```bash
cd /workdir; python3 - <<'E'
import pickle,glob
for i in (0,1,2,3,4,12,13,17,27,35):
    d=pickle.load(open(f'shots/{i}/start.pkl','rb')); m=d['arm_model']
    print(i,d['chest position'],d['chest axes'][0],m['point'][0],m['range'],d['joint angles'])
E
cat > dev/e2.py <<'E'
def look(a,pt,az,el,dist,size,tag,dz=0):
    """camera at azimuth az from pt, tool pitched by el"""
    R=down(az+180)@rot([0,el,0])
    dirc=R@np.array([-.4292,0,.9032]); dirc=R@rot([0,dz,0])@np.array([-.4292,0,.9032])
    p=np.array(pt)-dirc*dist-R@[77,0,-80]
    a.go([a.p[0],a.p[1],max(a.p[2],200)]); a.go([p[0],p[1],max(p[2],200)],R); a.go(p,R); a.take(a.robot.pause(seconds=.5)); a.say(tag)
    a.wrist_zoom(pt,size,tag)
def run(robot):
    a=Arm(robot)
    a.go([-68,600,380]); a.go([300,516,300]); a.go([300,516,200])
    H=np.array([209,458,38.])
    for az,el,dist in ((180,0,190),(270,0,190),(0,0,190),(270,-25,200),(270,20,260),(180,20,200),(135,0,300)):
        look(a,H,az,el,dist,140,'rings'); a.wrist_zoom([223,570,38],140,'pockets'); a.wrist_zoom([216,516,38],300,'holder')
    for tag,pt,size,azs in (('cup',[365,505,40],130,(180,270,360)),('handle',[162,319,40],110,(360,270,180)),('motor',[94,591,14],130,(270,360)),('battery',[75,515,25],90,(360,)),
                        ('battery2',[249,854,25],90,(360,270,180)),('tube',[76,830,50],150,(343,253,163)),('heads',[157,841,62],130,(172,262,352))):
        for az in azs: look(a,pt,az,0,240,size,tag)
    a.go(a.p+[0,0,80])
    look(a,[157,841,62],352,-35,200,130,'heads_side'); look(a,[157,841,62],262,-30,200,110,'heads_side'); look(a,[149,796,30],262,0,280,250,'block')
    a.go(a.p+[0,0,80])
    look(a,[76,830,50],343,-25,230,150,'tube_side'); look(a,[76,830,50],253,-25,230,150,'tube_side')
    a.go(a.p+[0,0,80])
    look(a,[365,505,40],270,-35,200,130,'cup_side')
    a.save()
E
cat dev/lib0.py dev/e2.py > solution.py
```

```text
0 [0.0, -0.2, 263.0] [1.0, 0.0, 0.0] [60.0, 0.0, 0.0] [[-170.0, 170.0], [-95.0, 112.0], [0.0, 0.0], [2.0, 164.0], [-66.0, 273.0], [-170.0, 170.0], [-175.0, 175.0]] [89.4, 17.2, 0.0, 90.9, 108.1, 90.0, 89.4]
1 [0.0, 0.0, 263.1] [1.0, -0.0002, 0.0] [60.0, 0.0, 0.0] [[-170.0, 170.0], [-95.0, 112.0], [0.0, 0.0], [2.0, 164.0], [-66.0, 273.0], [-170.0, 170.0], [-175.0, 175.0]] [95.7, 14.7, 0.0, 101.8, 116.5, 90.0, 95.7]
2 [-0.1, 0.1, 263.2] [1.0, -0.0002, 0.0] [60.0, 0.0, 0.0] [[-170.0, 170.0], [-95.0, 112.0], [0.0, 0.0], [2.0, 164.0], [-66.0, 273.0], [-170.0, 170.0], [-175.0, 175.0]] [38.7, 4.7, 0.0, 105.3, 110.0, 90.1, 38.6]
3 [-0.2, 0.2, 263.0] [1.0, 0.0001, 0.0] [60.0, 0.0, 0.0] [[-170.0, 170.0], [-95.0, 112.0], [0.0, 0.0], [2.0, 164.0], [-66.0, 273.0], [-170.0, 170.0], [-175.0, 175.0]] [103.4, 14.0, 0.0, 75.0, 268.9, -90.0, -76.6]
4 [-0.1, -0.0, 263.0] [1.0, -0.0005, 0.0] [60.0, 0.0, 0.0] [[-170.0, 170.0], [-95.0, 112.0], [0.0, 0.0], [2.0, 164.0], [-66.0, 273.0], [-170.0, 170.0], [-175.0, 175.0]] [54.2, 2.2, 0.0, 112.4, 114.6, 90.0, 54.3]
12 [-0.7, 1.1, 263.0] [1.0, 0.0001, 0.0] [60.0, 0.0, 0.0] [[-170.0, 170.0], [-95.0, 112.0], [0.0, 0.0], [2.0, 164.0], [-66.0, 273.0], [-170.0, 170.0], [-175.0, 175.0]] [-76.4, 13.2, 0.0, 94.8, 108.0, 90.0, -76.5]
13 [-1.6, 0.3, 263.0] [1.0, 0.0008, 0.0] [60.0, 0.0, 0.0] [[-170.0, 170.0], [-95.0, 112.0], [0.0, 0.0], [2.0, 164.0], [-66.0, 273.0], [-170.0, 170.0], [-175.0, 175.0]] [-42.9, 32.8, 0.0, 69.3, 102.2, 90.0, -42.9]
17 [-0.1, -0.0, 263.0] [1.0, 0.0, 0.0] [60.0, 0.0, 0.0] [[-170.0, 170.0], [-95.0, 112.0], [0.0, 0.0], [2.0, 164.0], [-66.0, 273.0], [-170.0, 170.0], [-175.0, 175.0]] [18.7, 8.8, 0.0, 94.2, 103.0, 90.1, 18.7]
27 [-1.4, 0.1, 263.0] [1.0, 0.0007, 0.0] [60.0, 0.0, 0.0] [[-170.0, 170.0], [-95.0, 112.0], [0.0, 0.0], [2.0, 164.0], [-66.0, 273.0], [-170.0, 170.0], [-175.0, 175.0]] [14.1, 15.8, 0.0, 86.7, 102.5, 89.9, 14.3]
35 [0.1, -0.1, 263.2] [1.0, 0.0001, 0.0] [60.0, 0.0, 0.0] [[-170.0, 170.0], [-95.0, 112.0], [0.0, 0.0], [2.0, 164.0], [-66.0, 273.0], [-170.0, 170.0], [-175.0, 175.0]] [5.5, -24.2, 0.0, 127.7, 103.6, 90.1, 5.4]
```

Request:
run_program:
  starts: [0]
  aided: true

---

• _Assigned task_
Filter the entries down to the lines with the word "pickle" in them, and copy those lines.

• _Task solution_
import pickle,glob
    d=pickle.load(open(f'shots/{i}/start.pkl','rb')); m=d['arm_model']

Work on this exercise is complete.